El gobierno de Mauricio Macri deja una situación financiera y económica tan calamitosa que difícilmente podrá ser remontada sin pasar por un período no necesariamente breve ni cómodo de renovados rigores, al que no escaparán las sufridas espaldas de quienes votaron al Frente de Todos esperando un alivio. Desde las llamadas organizaciones sociales ya le advirtieron a Fernandez que “la mecha es corta” y que el alivio debe llegar cuanto antes. El desafío no es trivial: Fernández necesita alargar esa mecha todo lo posible, y aprovecha cuanta situación le cae a la mano para sobreactuar progresismo, populismo, multiculturalismo y cualquier cosa que le permita comprar tiempo político para empalmar de la mejor manera posible con el tiempo económico.

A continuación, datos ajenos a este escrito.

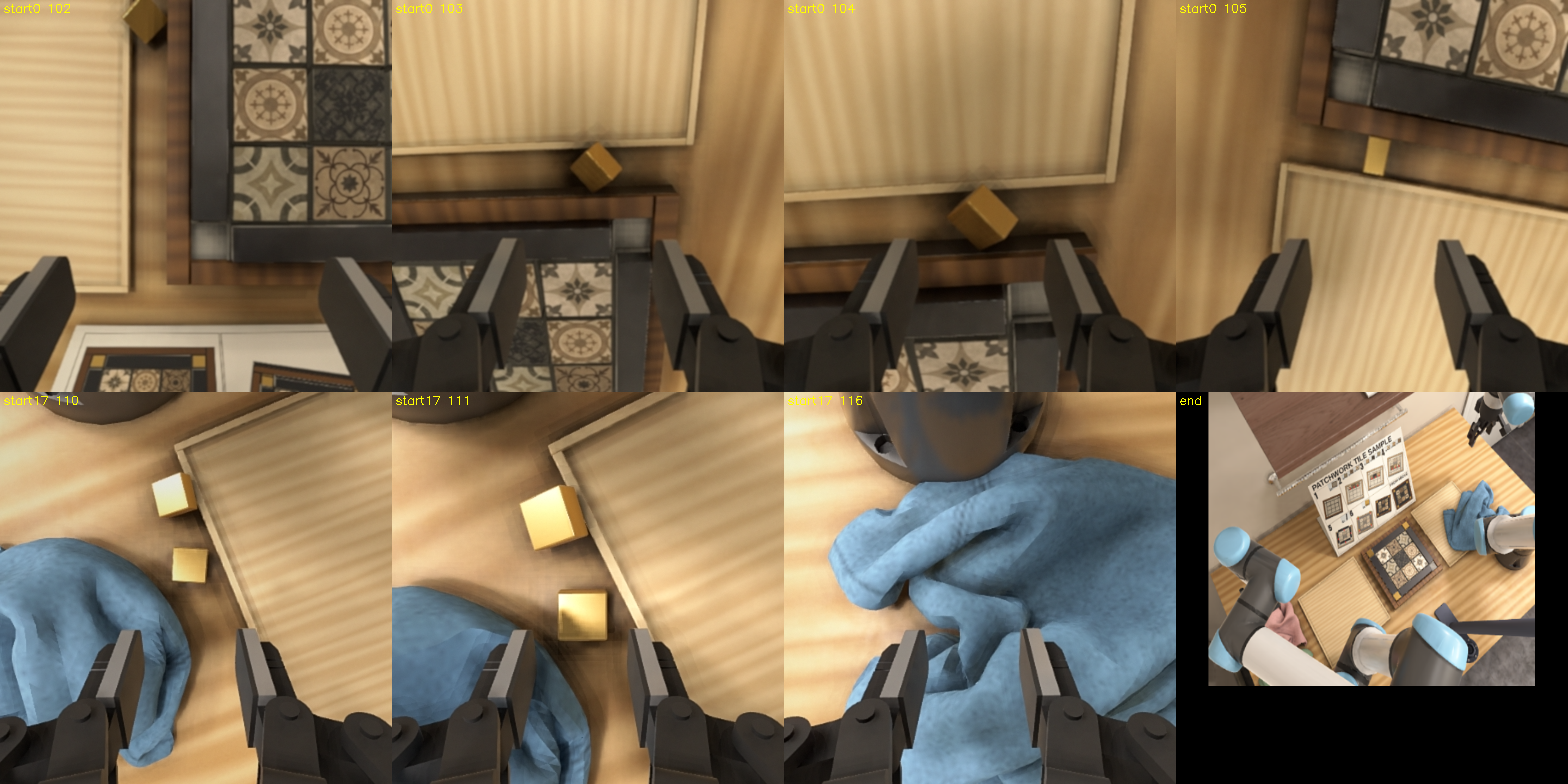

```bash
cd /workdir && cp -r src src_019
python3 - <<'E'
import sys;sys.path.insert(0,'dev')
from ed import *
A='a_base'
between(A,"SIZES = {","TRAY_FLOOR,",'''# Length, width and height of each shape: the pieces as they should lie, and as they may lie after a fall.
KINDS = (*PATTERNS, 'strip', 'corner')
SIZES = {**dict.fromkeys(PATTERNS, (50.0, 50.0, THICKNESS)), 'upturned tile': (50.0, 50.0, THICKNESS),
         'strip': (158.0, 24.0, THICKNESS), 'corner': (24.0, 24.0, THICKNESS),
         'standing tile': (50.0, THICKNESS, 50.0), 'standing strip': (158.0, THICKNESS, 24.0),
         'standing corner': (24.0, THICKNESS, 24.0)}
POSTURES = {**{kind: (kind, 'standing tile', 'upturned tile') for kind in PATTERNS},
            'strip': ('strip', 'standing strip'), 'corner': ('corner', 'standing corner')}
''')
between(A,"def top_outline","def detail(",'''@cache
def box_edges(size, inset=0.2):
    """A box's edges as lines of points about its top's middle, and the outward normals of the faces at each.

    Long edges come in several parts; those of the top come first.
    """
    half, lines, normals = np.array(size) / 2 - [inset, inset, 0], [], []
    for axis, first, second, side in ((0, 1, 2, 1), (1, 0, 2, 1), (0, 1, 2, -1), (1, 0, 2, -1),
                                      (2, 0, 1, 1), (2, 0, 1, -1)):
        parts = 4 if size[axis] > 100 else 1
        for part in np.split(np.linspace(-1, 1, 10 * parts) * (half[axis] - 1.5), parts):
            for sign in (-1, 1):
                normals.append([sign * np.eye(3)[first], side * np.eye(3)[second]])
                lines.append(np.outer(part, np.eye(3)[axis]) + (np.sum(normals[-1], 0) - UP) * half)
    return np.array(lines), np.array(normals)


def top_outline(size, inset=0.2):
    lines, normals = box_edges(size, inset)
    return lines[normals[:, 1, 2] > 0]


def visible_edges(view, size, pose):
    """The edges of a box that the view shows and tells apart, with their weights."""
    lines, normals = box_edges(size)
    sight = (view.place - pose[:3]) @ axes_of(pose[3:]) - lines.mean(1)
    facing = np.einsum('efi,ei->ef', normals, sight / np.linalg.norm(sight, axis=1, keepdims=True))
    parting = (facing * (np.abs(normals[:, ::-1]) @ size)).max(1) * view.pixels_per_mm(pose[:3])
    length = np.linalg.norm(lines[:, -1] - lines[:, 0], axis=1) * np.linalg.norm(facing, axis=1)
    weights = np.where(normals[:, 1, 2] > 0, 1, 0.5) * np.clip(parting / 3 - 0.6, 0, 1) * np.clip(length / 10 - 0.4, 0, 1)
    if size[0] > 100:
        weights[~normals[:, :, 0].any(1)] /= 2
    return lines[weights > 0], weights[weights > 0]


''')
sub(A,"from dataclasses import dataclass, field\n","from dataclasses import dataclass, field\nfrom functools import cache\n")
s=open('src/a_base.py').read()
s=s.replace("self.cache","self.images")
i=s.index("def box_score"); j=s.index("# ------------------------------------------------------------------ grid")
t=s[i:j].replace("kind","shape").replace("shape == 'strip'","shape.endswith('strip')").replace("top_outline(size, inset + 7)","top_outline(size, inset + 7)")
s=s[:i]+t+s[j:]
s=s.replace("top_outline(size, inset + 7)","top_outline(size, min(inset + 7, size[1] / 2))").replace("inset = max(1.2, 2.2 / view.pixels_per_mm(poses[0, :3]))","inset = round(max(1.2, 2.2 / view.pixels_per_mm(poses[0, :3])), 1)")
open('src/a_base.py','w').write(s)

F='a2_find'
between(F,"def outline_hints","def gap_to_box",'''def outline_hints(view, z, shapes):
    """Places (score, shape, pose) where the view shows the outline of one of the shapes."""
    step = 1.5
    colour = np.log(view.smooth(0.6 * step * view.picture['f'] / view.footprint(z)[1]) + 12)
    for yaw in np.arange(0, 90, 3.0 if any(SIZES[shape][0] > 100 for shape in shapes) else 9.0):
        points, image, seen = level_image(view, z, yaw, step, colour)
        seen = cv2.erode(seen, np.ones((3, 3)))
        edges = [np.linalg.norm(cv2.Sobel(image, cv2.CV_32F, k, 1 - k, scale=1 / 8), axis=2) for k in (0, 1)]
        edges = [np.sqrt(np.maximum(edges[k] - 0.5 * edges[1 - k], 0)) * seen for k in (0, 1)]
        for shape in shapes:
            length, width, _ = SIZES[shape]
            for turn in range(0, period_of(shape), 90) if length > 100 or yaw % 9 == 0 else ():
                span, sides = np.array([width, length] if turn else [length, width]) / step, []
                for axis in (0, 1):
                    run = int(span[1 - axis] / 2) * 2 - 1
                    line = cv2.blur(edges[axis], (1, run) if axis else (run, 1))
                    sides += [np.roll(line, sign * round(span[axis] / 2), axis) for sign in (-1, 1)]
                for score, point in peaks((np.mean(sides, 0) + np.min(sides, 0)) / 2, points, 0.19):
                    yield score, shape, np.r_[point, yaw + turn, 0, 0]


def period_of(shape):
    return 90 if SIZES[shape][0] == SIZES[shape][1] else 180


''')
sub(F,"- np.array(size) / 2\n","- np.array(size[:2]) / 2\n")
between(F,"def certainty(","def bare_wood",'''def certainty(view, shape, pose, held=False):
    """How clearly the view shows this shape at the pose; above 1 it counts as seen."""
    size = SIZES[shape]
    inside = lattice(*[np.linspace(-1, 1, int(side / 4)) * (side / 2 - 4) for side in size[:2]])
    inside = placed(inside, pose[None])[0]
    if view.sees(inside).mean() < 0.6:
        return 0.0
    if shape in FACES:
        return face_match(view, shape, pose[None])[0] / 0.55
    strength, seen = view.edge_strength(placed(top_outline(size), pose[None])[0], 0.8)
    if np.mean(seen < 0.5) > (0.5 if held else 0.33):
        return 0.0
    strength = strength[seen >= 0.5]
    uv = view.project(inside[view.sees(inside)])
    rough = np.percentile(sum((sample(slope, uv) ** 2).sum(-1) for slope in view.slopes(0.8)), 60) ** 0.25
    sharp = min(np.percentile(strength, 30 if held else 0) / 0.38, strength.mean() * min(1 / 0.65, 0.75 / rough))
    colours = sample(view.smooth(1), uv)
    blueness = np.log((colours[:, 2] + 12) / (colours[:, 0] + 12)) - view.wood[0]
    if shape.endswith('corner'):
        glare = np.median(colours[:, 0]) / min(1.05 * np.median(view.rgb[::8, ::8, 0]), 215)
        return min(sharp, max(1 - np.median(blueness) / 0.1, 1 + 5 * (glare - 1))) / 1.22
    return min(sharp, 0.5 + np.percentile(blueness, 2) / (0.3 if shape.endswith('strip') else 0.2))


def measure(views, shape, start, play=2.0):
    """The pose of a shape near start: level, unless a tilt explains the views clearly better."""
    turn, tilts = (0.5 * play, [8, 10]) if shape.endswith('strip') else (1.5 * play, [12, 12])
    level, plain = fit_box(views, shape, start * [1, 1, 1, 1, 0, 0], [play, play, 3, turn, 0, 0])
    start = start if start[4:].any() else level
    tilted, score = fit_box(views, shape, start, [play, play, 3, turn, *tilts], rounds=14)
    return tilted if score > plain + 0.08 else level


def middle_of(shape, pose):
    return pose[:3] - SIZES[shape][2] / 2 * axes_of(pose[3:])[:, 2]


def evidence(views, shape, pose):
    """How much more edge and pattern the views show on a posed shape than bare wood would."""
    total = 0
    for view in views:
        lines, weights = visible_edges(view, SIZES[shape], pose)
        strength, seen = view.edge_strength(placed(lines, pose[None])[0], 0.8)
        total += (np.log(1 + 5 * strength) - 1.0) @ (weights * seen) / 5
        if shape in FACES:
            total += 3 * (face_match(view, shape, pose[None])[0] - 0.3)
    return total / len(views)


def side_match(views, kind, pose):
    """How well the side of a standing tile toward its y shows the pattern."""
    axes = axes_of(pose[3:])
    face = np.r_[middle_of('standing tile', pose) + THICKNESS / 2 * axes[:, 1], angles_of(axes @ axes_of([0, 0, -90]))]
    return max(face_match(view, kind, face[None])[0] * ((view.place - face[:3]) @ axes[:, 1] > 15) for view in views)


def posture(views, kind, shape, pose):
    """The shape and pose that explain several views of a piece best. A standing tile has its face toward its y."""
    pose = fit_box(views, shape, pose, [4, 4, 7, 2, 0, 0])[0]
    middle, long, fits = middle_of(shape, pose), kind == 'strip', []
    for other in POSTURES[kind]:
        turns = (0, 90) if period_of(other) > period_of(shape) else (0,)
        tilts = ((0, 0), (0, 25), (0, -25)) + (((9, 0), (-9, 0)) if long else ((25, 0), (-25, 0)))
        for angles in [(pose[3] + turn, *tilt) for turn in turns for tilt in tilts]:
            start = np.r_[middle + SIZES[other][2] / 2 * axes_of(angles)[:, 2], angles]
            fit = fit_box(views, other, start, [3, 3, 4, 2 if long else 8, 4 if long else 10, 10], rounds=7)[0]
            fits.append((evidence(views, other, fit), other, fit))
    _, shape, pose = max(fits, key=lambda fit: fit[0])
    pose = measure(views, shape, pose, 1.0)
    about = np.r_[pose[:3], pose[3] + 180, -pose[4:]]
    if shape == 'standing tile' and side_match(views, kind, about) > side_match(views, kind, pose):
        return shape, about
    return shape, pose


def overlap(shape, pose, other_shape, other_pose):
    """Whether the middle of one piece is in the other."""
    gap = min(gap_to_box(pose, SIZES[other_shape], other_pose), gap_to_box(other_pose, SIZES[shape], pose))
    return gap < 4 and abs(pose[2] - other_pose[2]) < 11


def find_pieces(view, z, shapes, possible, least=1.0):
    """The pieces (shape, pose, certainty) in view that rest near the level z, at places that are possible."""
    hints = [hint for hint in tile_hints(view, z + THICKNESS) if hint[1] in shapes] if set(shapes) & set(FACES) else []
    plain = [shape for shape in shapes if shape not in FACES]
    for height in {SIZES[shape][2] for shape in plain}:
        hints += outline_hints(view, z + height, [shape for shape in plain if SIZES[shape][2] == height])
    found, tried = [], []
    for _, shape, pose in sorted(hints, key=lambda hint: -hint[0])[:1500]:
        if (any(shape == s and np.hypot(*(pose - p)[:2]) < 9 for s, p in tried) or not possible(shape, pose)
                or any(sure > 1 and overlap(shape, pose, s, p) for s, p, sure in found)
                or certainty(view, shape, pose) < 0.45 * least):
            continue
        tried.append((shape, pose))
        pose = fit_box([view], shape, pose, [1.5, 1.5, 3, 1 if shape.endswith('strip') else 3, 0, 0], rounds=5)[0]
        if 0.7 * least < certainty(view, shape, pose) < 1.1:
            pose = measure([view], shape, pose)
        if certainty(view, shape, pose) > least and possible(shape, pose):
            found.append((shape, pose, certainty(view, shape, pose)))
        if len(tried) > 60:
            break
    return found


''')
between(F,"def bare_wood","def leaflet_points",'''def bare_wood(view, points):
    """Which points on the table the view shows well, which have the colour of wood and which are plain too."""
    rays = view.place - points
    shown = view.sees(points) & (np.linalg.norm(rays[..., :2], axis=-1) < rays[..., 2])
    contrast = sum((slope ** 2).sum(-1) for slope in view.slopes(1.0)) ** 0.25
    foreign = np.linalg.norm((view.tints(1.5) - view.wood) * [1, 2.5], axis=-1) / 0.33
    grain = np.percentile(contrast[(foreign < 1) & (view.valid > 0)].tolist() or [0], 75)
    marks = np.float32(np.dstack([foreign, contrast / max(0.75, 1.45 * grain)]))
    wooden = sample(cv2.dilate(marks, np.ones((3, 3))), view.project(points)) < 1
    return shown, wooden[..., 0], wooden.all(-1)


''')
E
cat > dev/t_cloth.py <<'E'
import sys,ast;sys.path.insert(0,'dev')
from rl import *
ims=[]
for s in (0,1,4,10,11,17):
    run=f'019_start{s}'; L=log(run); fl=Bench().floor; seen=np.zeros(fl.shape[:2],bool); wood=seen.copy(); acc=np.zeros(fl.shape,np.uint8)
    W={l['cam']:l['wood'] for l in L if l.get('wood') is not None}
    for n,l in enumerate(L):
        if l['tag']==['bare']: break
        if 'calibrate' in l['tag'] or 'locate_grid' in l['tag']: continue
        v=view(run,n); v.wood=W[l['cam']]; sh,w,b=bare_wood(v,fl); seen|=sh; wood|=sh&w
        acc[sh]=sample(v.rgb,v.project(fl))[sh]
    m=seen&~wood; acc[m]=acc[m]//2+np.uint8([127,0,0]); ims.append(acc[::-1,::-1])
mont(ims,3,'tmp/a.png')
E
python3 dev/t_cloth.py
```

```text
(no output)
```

La prensa que no lo quiere le hizo involuntariamente un enorme favor a Fernández al subrayar sus discrepancias con Donald Trump a propósito del sismo boliviano. Pero cuando los corresponsales argentinos acudieron al Departamento de Estado a buscar tizones para avivar el fuego encontraron como toda respuesta un flemático reconocimiento de que efectivamente las opiniones de los dos líderes no eran coincidentes, y nada más. Queda la impresión de que la Casa Blanca toma muy en serio a Alberto Fernández. Los interlocutores que envió para sondearlo durante su visita a México –Mauricio Claver y especialmente Elliot Abrams– fueron de primerísimo nivel, y nada indica que hayan regresado a Washington defraudados.

Las grandes convulsiones sociales que sacuden a la región no han estallado en la Argentina, donde la economía hace años que no crece, y la inflación crece tanto como la pobreza y el desempleo, ni tampoco en México, donde el narcotráfico se enseñorea en buena parte del país y somete a su gente a la violencia más cruenta y despiadada, sino en Chile y Bolivia, dos países que exhiben modelos de organización económica contrastantes en todo menos en sus cifras rutilantes: tasas de crecimiento cercanas al 4% anual, sin rival en la región. En el primer caso, la protesta parece encarnar una demanda de equidad, en el otro un reclamo de mayor institucionalidad. En ambos casos se trata de demandas cualitativamente superiores, que anticipan que el crecimiento económico, o la seguridad en las calles, no garantizan de por sí la paz social.

La Casa Blanca está buscando un interlocutor válido en una región con una realidad social y política tan compleja, y Fernández se mostró lo suficientemente activo frente a los conflictos del área como para merecer atención. Comenzó por tender un puente desde el sur hacia México, donde el presidente Andrés López Obrador persigue el mismo objetivo en sentido inverso. Desde que Carlos Salinas de Gortari reorientara la brújula a fines de los ochenta, México vio diluirse su lugar tradicional en la escena latinoamericana. AMLO pretende recuperarlo y Fernández le tiende una mano. Entre ambos líderes tuvieron un papel activísimo en la región para asegurar el asilo del derrocado mandatario boliviano Evo Morales.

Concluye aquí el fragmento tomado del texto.